I cumuli dovranno essere divisi in cataste di piccole dimensioni, inferiori a tre metri, possibilmente asciutti o con bassa umidità per limitare la produzione di fumo e ogni catasta dovrà essere predisposta in modo da garantire una corretta ossigenazione per ridurre al minimo il rischio di combustioni incomplete. Non dovranno essere utilizzati materiali di innesco tossici per l'ambiente se non nelle quantità indispensabili per l'accensione e le operazioni dovranno essere effettuate in condizioni di vento favorevole all'allontanamento dei fumi dal centro abitato e costantemente sorvegliate per permettere l'immediato spegnimento in caso di pericolo per la popolazione o i luoghi circostanti.

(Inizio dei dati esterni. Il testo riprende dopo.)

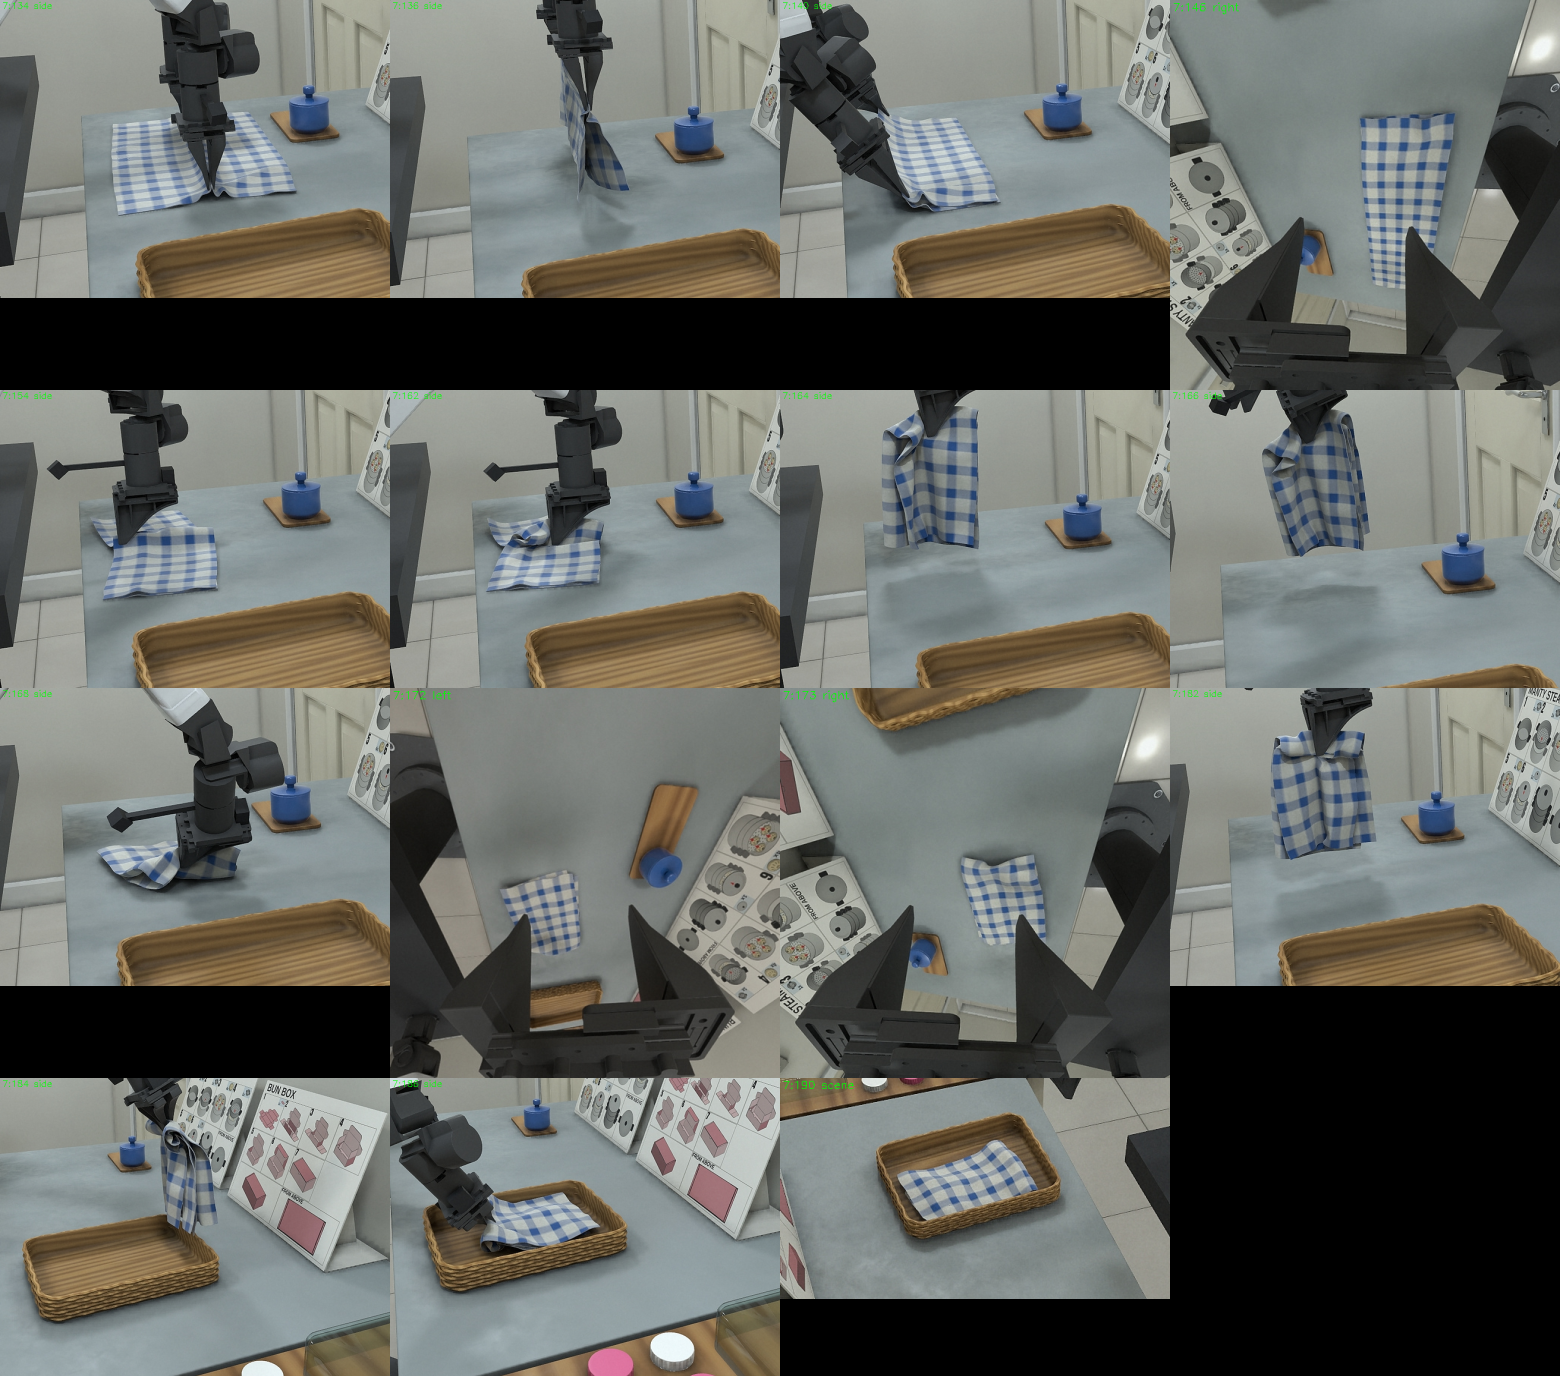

"Prima dell'accensione di una nuova catasta occorrerà attendere il completo e naturale spegnimento della precedente. Quindi non sarà possibile la presenza contemporanea di più roghi nello stesso luogo o in luoghi vicini e  dovrà essere garantito il contenimento delle ceneri prodotte, in modo da limitarne la dispersione- prosegue la prima cittadina - A tal fine sarà preferibile la formazione delle cataste su piazzali in cemento o in terra 'extra battuta' al fine di favorire la rimozione delle ceneri che dovranno essere gestite come rifiuti. Se tale operazione verrà effettuata sul suolo, per eliminare i residui della combustione, dopo lo spegnimento dovrà essere rimossa una porzione adeguata di suolo, da trattare anch'esso nell'ambito della normativa dei rifiuti".

Le ceneri e i residui prodotti dalla combustione inoltre dovranno essere raccolte negli scarrabili allestiti sulle spiagge comunali da ATA come da accordi con il comune.

E' vietato a chiunque il conferimento del materiale vegetale e delle ceneri o residui prodotti dalla combustione nei cassonetti per il conferimento dei rifiuti urbani. La violazione del divieto sarà sanzionata a termini di legge e di regolamento.